Bauunternehmer verweist auf Politik, Zinsen und Inflation

Auf seiner Internetseite begründete das Unternehmen seinen „Liquiditätsengpass“ so: „Die Auswirkungen vergangener und aktueller Krisen haben zu erheblichen Belastungen in der Immobilienwirtschaft geführt – dabei sind die allgemeinen Entwicklungen in der Bauindustrie, mangelnde Planbarkeit und Zuverlässigkeit auf politischer Seite, die sowohl institutionelle als auch private Investoren und Kunden von Investitionen abhält, neben der Investitionszurückhaltung aufgrund gestiegener Zinsen, die zunehmende Verteuerung von Baumaterialien, abgerissene Lieferketten und Materialengpässe, mangelnde staatliche Förderung sowie bürokratische Herausforderungen, die Bauprojekte in die Länge ziehen, als wesentliche Ursachen anzuführen.“

Das „Pallotti“, wie das Projekt bei Tecklenburg Bau hieß, ist freilich nicht das einzige Bauprojekt im Umfeld der ehemaligen Pallottikirche in Rheinbach. Während hier auf dem mehr als 2000 Quadratmeter großen Areal der ehemaligen Pallottiner-Gärtnerei ein Kinder- und Jugendmedizinisches Zentrum angekündigt war, mit Praxen für verschiedene Ärzte und Therapeuten für Kinder- und Jugendmedizin, hatte ein anderer Investor für den Bereich Richtung Stadtpark ebenfalls großes angekündigt. In mehreren Bauphasen sollen dort 17 Reihenhäuser und drei Stadtvillen samt 31 Eigentumswohnungen entstehen. Auf dem 5,3 Hektar großen Gelände im Umfeld der entwidmeten Kirche sollte Platz für 285 Wohneinheiten sein, die etwa 600 Menschen ein Zuhause geben können. Für den zur Schützenstraße hin gelegenen Abschnitt soll es „Wohnen im Grünen“ geben - oberirdisch ohne Straßen und Autos, aber mit einer großen Tiefgarage, die Aufzüge in die Wohnungen hat.
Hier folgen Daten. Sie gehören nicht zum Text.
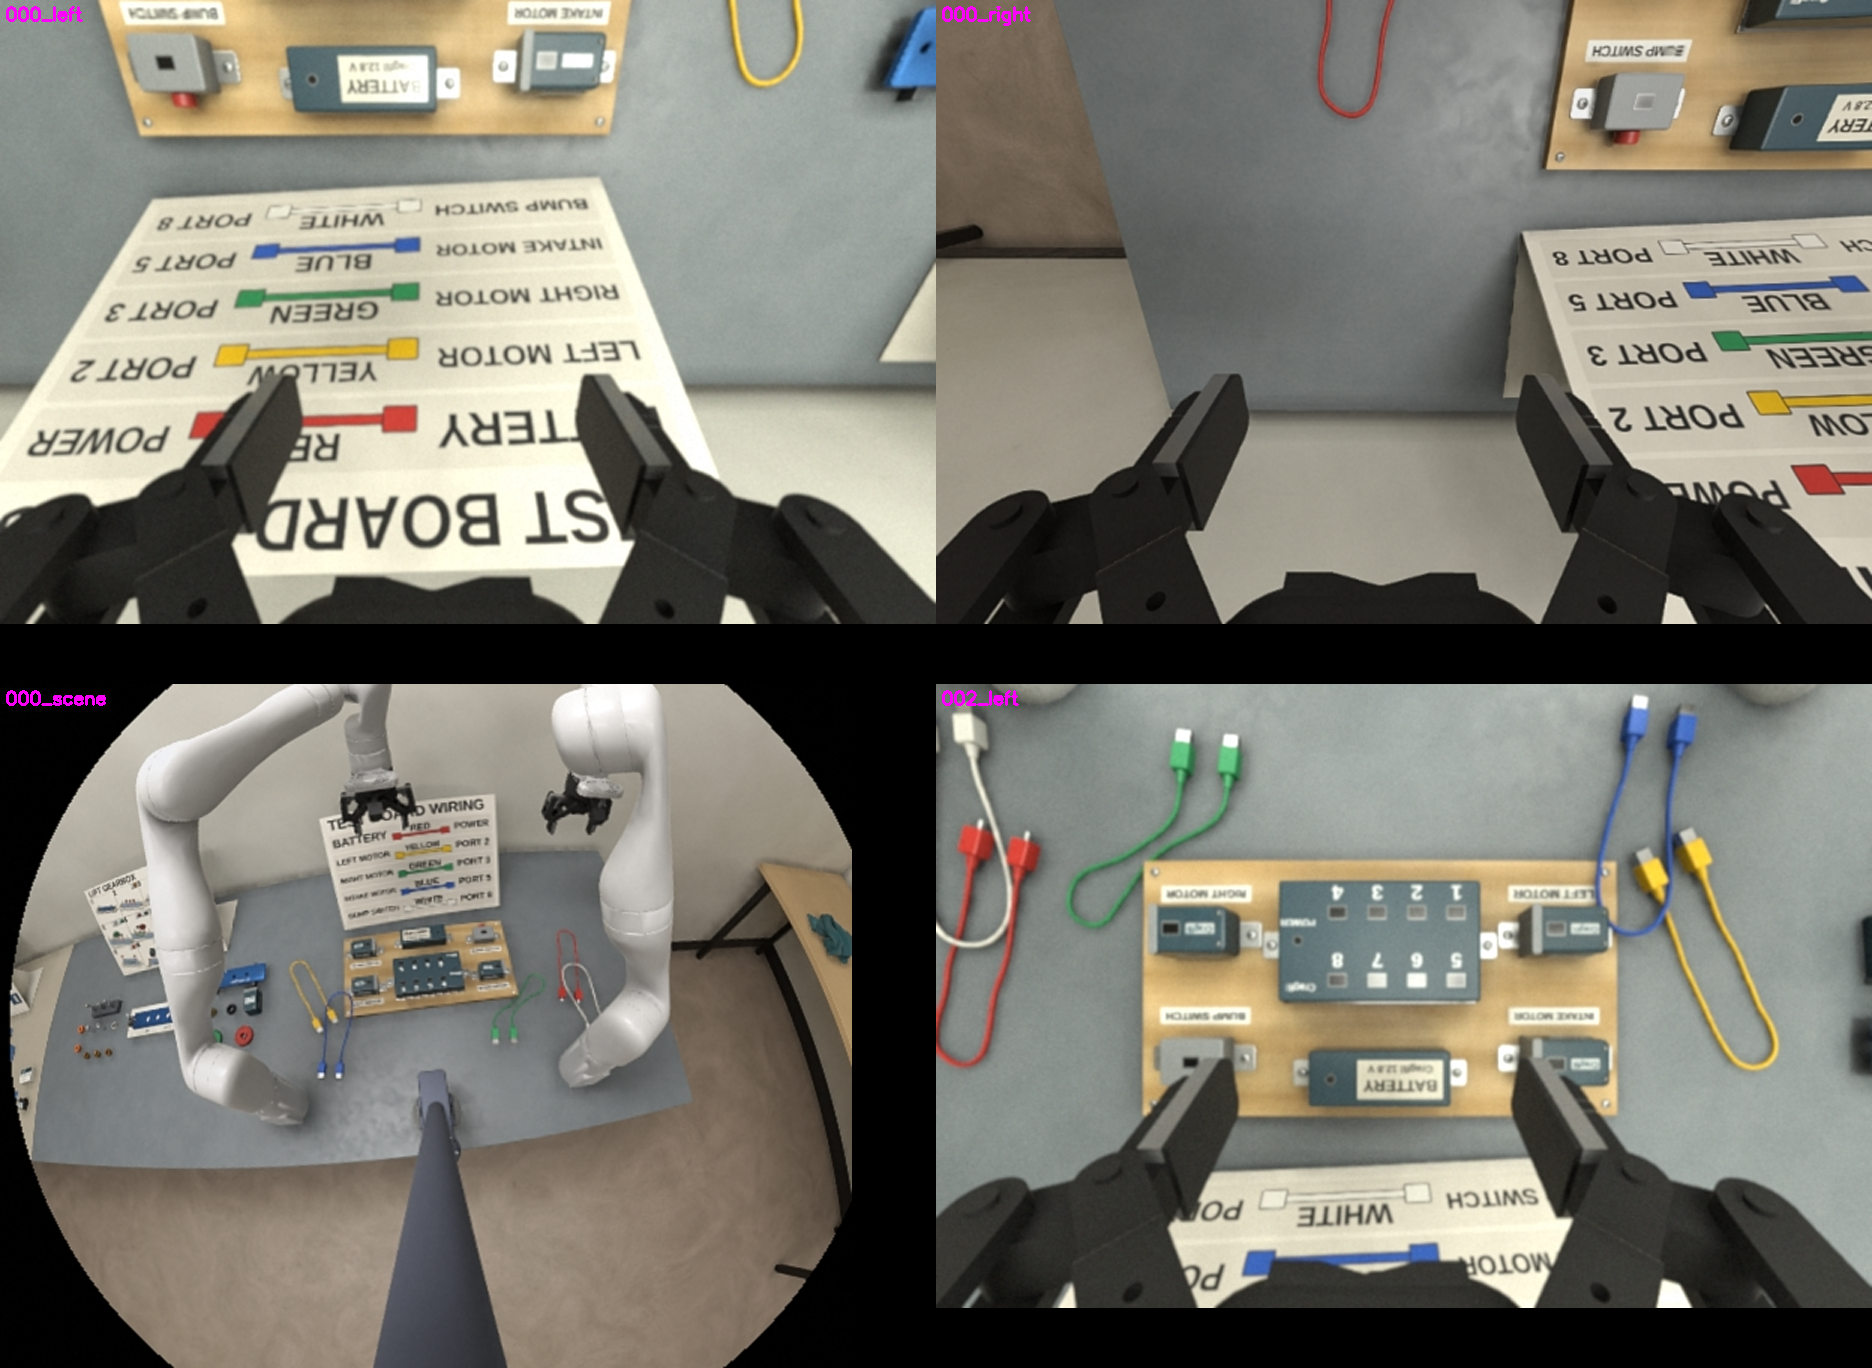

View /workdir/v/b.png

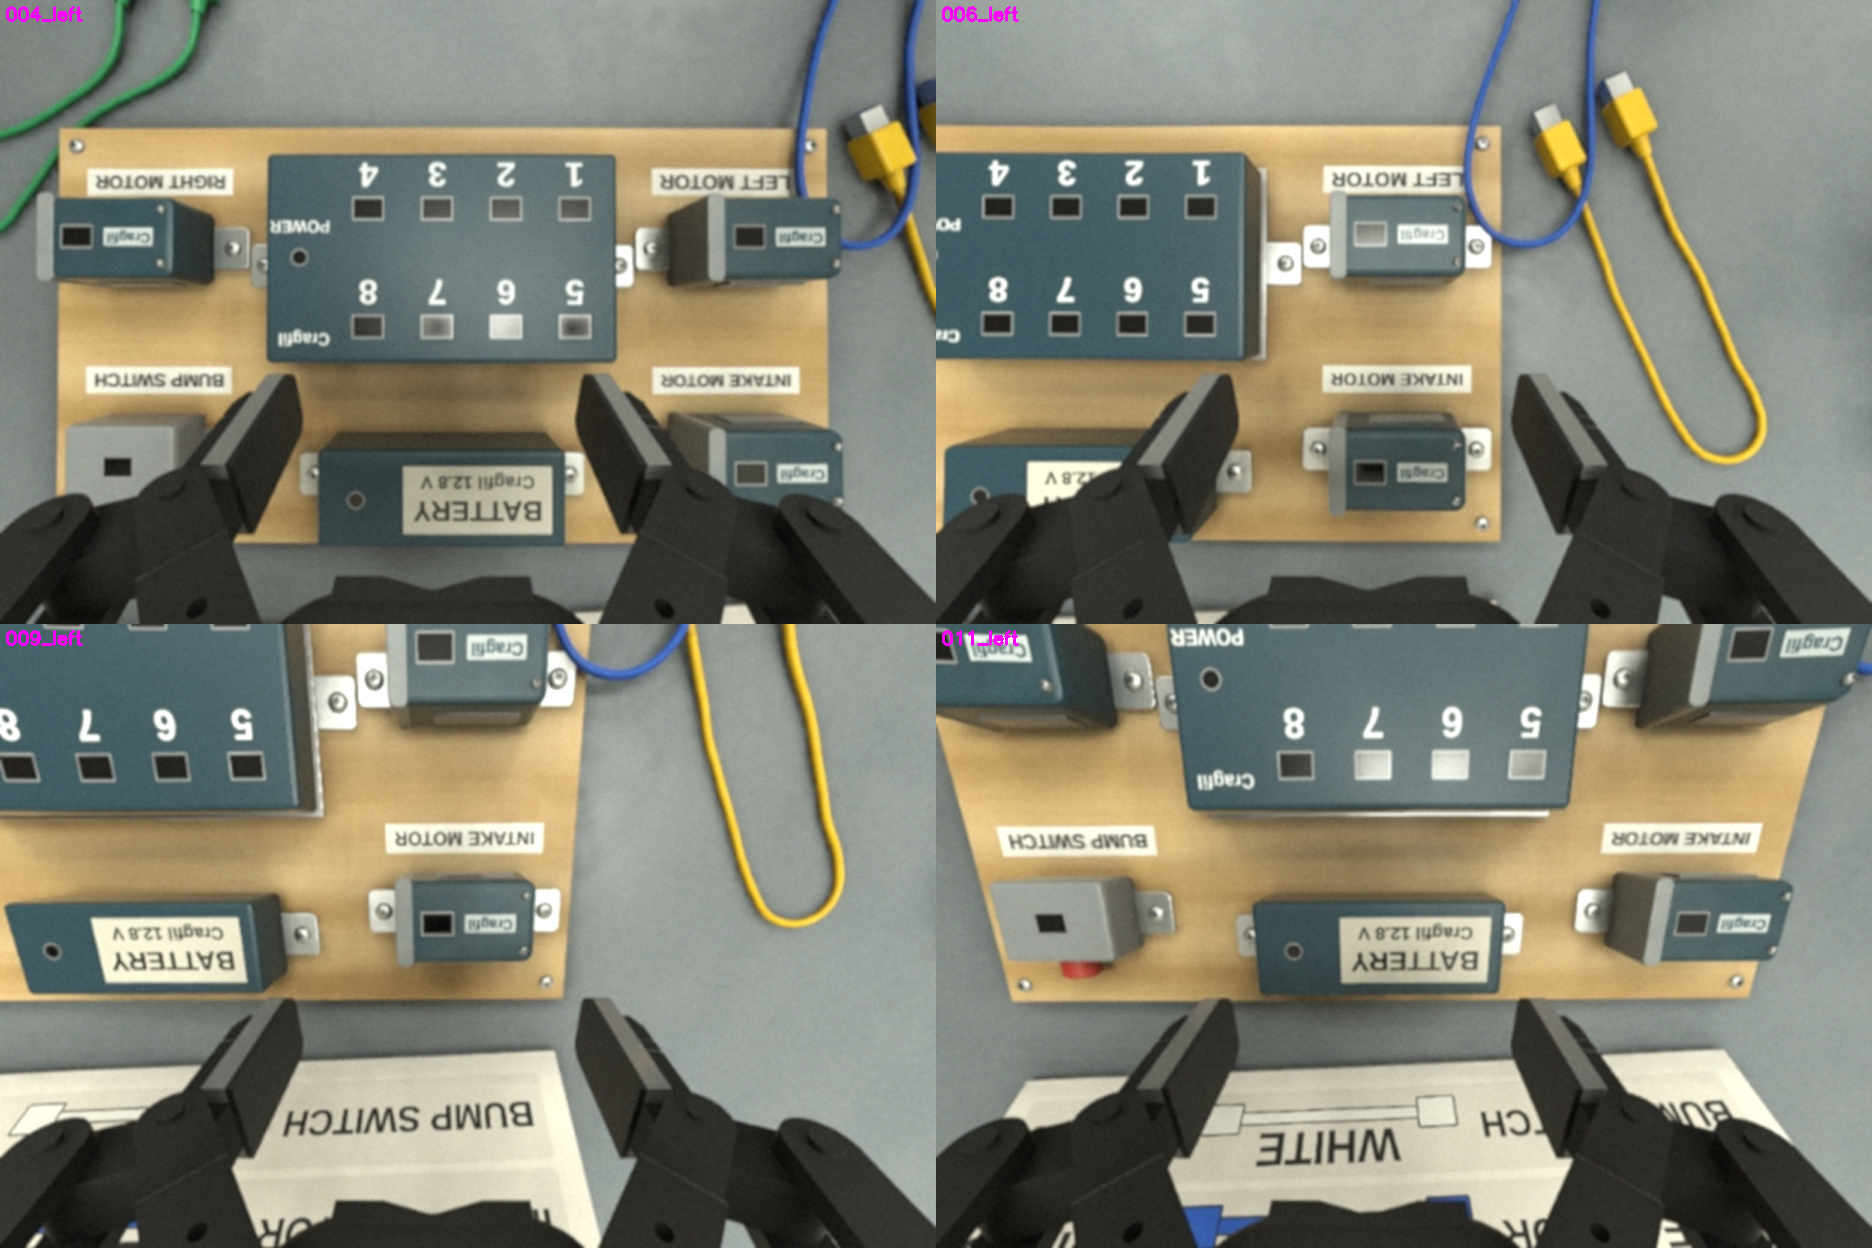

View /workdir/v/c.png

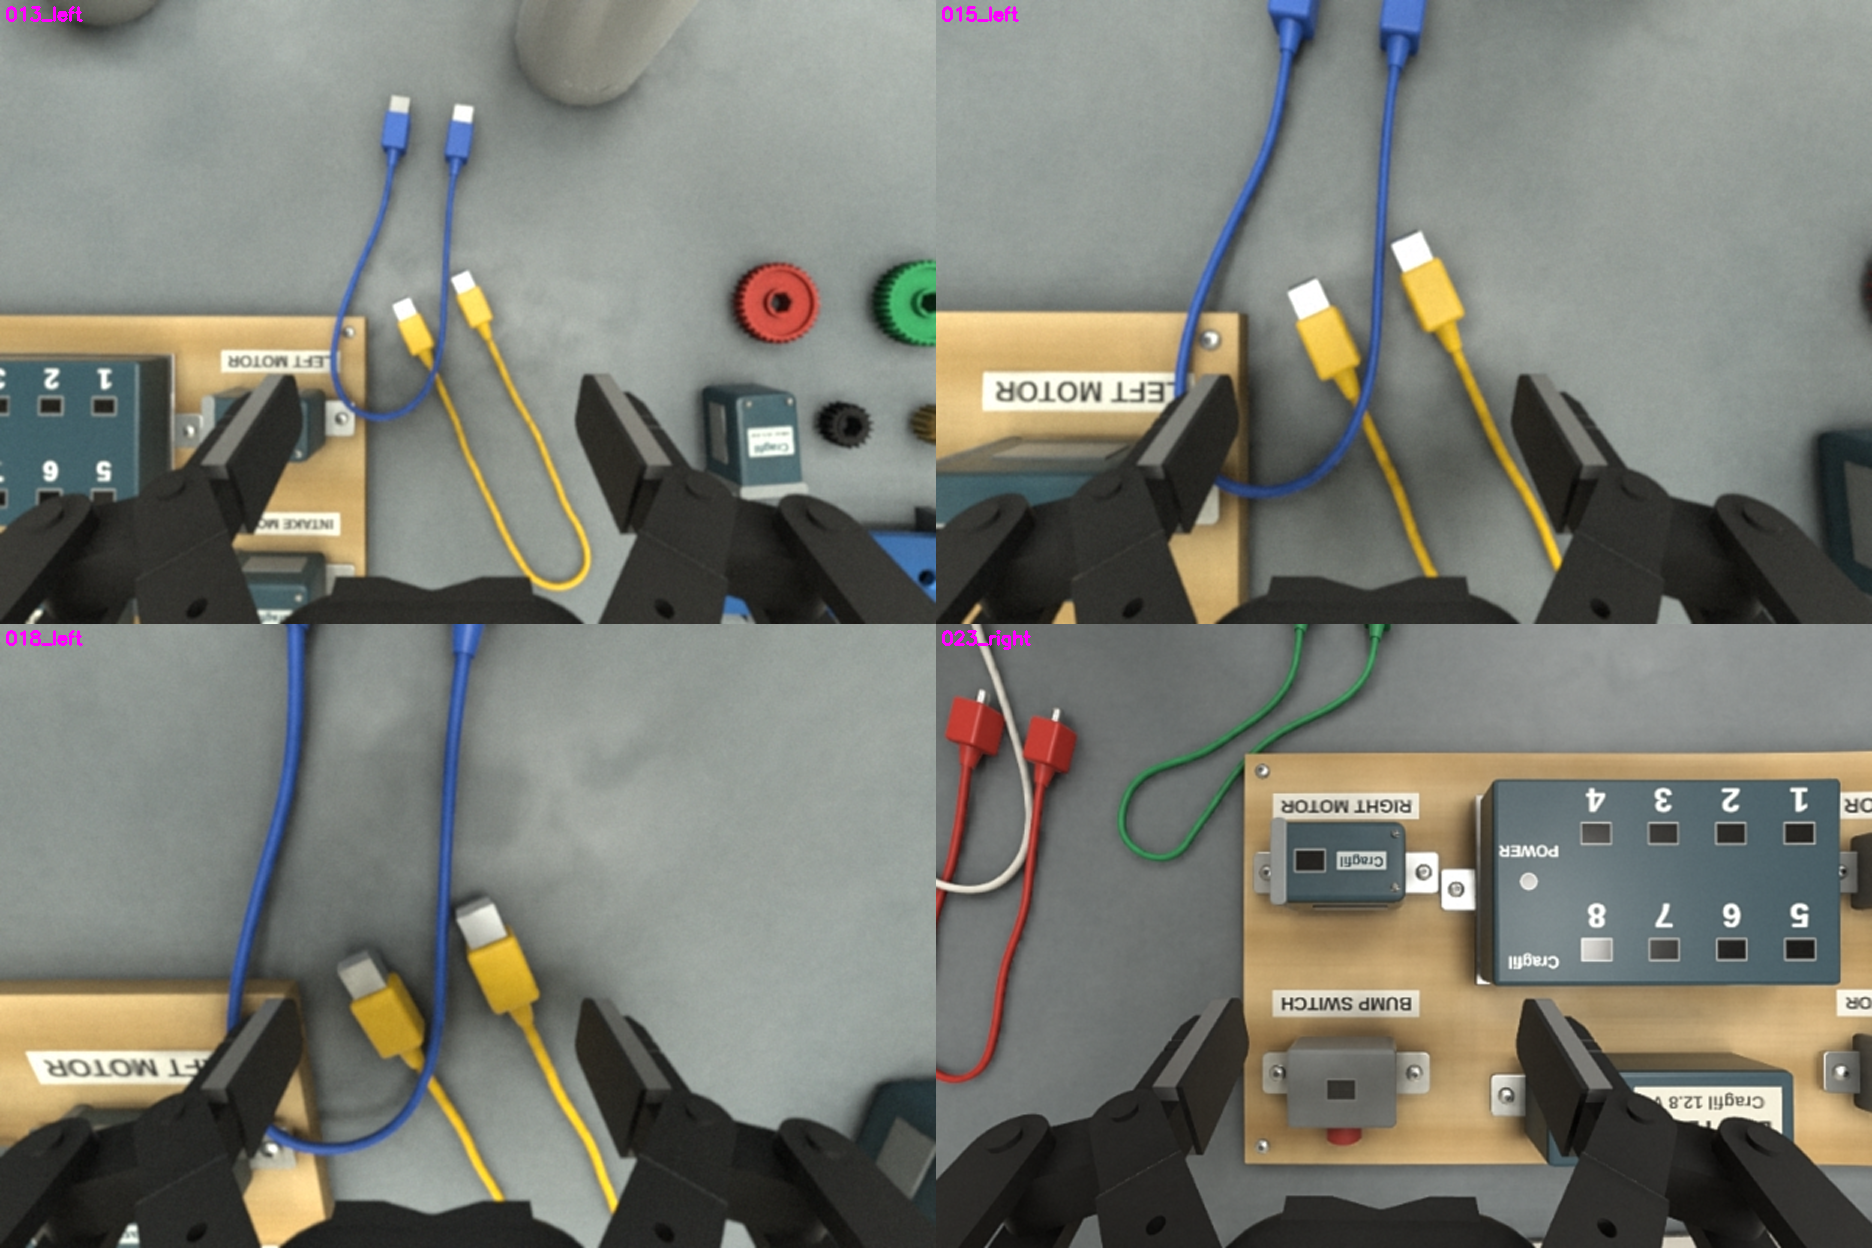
Allerdings gelten auch für dieses Bauvorhaben die Regeln der Konjunktur. Noch sind erst Teile gebaut. Angeblich hatte der Investor dieser Vorhaben, die Bouwfonds Property Development (BPD), Interesse, das Pallotti-Projekt der Tecklenburg Bau fortzusetzen. Doch das erwies sich binnen kürzester Zeit als Wunschtraum einzelner Rheinbacher: BPD dementierte.